In the present report, we used GEMOX chemotherapy, which had promising results in phase II trials [10, 11]. To our knowledge, this is the first report showing the complete tumour response of a metastatic fibrolamellar HCC. This complete response was observed from the fourth cycle of chemotherapy and has been maintained for five years. Such a result would probably not have been expected by the use of sorafenib alone.

A downsizing of locally advanced fibrolamellar HCC by chemotherapy might be obtained as well, enabling curative surgery. In a retrospective study on 24 patients with HCC in non-cirrhotic liver, chemotherapy with epirubicin, cisplatin and either 5-fluorouracile or capecitabine achieved a 22% objective response rate, allowing surgical resection in two cases [12]. Recently, a complete tumour response after GEMOX chemotherapy was reported in a patient with HCC in a non-cirrhotic liver [13].

This report raises the question of trials specifically designed for patients with HCC in non-cirrhotic liver, particularly fibrolamellar HCC. The value of joining sorafenib to chemotherapy has to be also evaluated.
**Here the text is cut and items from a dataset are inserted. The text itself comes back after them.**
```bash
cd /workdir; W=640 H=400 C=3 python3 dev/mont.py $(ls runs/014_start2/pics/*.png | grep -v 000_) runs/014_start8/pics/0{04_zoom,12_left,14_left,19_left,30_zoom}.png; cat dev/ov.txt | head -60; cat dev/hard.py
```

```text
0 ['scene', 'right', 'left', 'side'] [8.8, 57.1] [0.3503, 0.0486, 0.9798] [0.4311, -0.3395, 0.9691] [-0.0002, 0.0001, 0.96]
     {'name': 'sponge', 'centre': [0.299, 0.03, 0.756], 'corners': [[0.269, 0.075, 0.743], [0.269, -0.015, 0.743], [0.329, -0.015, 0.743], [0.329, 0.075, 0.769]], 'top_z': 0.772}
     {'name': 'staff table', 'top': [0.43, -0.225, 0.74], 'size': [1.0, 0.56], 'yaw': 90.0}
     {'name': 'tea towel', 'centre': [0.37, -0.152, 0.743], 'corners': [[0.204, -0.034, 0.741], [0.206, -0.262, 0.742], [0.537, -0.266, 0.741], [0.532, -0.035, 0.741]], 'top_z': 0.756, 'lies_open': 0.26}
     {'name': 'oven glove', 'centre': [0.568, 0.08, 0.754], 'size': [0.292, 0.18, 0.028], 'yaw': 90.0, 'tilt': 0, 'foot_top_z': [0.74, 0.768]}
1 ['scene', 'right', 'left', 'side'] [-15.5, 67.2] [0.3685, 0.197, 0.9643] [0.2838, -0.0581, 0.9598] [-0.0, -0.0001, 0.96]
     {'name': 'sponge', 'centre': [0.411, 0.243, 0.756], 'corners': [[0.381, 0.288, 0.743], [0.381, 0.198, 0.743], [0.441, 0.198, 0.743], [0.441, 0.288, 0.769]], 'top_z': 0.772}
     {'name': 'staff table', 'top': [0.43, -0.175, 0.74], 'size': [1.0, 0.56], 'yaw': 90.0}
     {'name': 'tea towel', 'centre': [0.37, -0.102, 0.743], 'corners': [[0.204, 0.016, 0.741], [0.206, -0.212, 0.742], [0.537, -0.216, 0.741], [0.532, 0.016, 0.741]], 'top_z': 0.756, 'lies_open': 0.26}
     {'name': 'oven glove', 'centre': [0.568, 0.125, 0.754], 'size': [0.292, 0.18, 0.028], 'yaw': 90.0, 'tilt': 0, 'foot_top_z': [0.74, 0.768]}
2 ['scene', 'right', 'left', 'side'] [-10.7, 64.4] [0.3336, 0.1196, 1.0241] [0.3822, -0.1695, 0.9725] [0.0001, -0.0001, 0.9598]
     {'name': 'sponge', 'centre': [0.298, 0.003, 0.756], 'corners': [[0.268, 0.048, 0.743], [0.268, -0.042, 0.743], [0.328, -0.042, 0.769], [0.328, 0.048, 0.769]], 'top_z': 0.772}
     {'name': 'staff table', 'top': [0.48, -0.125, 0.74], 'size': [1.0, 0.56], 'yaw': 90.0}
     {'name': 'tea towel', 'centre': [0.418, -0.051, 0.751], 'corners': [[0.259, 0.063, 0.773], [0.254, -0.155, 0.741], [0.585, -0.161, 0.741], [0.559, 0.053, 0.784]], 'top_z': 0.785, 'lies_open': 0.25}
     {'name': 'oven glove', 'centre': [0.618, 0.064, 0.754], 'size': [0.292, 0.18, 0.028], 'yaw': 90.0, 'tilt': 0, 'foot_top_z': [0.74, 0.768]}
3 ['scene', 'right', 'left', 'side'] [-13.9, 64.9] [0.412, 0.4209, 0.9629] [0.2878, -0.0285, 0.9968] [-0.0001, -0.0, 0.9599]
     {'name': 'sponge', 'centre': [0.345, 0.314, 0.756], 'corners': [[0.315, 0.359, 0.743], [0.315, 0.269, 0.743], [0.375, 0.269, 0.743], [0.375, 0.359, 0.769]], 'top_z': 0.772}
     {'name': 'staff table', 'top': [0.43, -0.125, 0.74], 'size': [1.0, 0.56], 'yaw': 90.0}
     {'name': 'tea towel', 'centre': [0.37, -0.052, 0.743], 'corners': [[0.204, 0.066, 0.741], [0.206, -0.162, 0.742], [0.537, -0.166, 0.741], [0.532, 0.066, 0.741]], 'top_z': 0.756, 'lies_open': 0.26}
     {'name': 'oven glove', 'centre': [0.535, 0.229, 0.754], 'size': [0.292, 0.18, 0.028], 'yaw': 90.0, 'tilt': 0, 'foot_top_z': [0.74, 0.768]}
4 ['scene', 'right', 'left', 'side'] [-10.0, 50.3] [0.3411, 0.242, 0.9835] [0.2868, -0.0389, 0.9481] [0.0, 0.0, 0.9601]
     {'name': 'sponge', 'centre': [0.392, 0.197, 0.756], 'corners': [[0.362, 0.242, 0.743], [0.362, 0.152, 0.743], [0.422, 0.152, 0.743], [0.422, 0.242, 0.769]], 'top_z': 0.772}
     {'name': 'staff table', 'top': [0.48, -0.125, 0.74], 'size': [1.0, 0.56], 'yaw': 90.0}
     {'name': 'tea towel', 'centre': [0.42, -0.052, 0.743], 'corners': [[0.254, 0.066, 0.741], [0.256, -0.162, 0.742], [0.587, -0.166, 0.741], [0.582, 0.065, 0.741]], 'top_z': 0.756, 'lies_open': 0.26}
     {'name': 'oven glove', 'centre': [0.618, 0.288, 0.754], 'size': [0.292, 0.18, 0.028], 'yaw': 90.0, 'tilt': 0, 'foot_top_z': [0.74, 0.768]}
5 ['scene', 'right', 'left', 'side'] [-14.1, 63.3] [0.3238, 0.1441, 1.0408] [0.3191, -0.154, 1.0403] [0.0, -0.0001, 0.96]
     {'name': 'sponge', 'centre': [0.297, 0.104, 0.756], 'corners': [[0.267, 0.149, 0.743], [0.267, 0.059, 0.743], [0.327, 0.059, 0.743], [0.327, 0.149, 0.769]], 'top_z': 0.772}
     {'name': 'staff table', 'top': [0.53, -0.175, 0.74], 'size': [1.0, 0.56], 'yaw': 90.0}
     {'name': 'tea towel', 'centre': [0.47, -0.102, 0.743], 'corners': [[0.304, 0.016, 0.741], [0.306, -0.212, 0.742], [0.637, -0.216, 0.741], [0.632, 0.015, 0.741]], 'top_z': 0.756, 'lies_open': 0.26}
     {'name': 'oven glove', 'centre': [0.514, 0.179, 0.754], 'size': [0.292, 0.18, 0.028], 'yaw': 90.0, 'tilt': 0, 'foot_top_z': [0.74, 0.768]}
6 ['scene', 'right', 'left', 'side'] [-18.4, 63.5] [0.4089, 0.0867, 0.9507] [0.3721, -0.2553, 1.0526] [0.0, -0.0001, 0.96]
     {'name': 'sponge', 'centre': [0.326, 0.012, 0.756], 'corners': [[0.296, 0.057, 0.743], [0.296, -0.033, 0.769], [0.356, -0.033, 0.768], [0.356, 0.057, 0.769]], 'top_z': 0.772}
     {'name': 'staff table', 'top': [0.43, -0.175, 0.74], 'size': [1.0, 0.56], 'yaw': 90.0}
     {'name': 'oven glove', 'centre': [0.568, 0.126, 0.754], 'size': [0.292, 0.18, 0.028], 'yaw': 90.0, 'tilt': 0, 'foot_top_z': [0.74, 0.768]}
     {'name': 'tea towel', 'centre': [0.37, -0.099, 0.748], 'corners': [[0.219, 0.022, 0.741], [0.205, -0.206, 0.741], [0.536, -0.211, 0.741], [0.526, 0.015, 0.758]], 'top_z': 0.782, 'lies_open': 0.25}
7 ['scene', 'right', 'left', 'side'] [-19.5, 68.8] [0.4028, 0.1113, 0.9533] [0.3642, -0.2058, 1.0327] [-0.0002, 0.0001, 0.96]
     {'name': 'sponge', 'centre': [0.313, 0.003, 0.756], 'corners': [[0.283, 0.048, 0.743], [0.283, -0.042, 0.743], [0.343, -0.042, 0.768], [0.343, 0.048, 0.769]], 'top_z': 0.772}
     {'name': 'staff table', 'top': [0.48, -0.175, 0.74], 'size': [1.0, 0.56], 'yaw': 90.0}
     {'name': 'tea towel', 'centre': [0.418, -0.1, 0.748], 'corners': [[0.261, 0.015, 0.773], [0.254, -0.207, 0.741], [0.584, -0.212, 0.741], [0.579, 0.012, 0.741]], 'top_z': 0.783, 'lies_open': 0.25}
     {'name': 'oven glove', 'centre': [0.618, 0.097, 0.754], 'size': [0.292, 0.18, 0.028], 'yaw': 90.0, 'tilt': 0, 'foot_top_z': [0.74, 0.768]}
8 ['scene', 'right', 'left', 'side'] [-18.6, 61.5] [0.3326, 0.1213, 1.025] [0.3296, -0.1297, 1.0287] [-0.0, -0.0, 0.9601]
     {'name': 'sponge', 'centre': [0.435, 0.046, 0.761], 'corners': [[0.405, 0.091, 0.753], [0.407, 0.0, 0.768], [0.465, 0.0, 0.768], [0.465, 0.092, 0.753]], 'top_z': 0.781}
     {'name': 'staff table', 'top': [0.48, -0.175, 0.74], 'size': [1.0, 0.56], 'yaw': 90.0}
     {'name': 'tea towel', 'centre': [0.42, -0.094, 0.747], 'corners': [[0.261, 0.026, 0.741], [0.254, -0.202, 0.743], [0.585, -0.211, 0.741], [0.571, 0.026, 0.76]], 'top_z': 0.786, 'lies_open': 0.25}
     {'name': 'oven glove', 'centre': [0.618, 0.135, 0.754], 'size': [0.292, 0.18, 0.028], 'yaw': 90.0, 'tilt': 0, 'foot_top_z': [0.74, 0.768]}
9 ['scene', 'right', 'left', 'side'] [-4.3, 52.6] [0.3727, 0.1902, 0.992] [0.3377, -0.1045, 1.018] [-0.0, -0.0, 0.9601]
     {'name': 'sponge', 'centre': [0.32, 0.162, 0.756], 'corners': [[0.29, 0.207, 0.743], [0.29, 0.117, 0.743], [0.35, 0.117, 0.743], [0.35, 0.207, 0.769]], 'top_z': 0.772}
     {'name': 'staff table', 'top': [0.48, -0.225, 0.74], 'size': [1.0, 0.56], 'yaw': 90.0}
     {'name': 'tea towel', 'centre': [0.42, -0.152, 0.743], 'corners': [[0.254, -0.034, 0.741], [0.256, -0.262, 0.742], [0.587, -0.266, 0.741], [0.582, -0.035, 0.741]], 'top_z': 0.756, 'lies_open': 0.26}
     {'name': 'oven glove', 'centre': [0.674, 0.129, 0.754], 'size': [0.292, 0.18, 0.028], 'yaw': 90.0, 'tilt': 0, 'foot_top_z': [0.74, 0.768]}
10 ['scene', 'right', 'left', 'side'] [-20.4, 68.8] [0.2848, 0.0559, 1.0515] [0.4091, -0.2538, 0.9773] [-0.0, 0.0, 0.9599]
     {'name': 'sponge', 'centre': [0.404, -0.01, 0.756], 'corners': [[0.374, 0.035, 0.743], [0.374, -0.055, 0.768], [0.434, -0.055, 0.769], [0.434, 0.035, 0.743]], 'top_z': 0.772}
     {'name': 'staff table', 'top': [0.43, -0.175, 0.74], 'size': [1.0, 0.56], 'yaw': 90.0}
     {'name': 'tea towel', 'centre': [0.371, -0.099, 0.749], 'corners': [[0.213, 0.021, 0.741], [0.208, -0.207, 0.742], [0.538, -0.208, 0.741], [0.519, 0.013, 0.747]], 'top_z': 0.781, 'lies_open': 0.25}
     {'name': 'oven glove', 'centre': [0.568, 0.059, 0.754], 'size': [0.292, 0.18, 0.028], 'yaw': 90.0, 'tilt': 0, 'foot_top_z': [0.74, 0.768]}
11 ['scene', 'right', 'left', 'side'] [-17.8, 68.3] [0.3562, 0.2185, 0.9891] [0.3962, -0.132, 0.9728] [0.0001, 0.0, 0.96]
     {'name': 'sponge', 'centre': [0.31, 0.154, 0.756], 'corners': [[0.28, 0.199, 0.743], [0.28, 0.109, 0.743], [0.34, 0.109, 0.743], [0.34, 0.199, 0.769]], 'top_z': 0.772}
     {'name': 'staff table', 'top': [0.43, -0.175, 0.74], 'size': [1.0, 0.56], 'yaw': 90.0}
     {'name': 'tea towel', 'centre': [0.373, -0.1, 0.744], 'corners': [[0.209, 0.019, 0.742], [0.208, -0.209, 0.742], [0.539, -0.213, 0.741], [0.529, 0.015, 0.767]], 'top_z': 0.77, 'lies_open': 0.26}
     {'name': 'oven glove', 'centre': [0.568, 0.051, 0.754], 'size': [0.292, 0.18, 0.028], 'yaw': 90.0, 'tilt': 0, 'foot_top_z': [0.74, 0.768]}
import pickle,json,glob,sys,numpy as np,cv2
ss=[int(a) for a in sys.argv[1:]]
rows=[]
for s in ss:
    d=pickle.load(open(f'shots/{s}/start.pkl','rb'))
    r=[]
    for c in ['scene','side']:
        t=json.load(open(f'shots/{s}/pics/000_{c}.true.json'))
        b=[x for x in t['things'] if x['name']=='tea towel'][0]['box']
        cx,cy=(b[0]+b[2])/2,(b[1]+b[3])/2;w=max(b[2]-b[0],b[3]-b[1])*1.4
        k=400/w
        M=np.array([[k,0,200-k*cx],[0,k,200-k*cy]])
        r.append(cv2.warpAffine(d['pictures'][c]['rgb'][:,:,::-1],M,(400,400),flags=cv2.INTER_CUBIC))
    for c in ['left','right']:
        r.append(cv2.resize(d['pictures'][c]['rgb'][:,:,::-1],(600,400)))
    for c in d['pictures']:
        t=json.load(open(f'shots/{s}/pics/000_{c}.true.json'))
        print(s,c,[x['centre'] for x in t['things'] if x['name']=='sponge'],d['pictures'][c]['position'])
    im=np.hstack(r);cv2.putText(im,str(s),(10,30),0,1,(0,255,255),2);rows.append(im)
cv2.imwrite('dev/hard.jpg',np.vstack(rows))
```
In a randomised phase III trial, doxorubicin plus sorafenib was compared to doxorubicin plus placebo in 96 patients with HCC in cirrhotic liver [14]. The median time to progression (6.4 vs. 2.8 months) and median overall survival (13.7 vs. 6.5 months) were longer in the sorafenib-doxorubicin group. However, these results are not relevant for clinical routine because the doxorubicin-alone arm cannot be considered as a reference.

We are currently planning a randomised phase II trial of sorafenib versus GEMOX chemotherapy in patients with HCC in non-cirrhotic liver.

Disclosure Statement

The authors have no conflicts of interest to declare.